Viktor Orbán qualifie l’extradition de Nicolás Maduro de « bonne nouvelle » pour la Hongrie
Le Premier ministre hongrois, Viktor Orbán, s’est félicité de la capture du président vénézuélien Nicolás Maduro par le gouvernement américain, affirmant que cela ferait baisser les prix mondiaux du pétrole, ce qui serait bénéfique pour son pays.
« Les États-Unis et le Venezuela […] seront en mesure de répondre à 40 à 50 % de la demande mondiale en pétrole », a affirmé Viktor Orbán lors d’une conférence de presse de près de trois heures à Budapest lundi 5 janvier.
Cela aurait le pouvoir « d’influencer considérablement les prix mondiaux de l’énergie », a-t-il ajouté. « Je pense qu’il y a de fortes chances pour que, une fois le Venezuela sous contrôle, la situation sur le marché mondial de l’énergie soit plus favorable à la Hongrie, et c’est une bonne nouvelle. »

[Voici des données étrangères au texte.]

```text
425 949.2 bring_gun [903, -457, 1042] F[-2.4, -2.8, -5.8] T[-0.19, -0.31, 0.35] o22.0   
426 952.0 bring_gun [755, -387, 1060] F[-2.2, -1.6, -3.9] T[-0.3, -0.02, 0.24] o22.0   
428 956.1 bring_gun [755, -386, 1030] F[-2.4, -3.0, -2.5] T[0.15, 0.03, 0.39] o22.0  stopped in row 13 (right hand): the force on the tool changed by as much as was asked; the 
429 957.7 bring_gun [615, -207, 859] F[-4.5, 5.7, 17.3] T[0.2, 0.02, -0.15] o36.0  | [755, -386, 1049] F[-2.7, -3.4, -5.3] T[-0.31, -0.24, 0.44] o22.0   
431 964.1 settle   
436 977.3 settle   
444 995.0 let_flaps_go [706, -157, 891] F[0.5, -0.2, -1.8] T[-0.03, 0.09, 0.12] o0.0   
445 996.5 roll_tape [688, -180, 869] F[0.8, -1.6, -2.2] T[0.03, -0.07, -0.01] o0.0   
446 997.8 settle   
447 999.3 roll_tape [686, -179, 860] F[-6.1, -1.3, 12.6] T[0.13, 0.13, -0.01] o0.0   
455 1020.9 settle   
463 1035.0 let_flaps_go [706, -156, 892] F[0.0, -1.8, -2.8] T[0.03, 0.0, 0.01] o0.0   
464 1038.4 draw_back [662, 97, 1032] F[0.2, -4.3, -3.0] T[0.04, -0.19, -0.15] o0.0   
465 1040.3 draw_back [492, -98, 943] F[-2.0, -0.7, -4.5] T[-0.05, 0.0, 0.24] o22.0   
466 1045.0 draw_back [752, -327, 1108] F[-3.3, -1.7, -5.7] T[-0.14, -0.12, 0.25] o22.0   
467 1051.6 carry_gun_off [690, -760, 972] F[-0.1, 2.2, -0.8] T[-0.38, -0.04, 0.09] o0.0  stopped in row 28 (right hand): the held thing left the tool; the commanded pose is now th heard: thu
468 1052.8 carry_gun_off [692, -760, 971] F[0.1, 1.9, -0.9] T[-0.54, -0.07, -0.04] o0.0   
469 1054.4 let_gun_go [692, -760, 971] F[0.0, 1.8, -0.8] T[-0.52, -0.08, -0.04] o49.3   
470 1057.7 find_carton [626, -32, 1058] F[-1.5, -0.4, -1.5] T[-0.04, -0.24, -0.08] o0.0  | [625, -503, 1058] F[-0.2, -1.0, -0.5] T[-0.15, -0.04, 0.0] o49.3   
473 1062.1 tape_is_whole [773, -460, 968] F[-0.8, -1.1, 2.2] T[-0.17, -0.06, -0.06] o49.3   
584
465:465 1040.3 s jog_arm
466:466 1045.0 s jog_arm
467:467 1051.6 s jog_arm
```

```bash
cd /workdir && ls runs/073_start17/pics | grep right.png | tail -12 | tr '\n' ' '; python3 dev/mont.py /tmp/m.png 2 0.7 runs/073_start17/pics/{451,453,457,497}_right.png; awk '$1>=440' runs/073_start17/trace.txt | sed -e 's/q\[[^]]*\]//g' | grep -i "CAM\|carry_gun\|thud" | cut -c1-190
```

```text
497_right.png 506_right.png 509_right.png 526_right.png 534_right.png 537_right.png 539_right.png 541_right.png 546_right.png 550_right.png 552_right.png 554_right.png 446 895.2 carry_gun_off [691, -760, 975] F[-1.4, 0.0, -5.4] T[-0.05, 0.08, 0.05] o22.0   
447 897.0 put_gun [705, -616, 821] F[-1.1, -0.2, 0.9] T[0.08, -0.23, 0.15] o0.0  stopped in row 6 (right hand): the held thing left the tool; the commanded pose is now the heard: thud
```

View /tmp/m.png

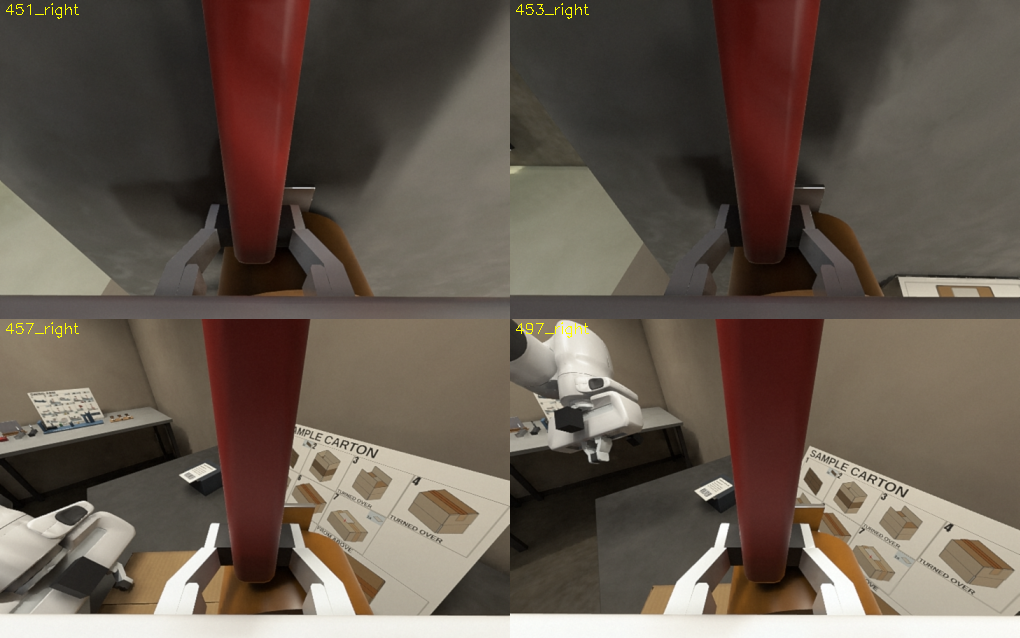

Interrogé pour savoir s’il considérait que la décision de l’administration Trump d’envoyer des troupes d’élite pour arrêter Nicolás Maduro samedi matin (3 janvier) était légale, Viktor Orbán a répondu que « bon nombre » de grandes puissances ne se conformaient plus au droit international.
« La position hongroise est que nous ne souhaitons pas prendre position sur le plan moral au niveau mondial concernant cette action. Nous examinons si cela est bon ou mauvais pour la Hongrie, et c’est bon pour la Hongrie. »
Le dirigeant hongrois, qui sera confronté au printemps prochain à l’élection générale la plus difficile depuis sa victoire écrasante en 2010 et qui entretient des relations étroites avec Moscou depuis son invasion de l’Ukraine, a consacré la majeure partie de la conférence de presse à sa campagne électorale.
Affirmant à plusieurs reprises que « l’ordre mondial libéral » était révolu, Viktor Orbán a réitéré son message de campagne central selon lequel seul un vote en faveur de son parti nationaliste, le Fidesz, permettrait à la Hongrie d’échapper à une guerre que « Bruxelles » préparait activement.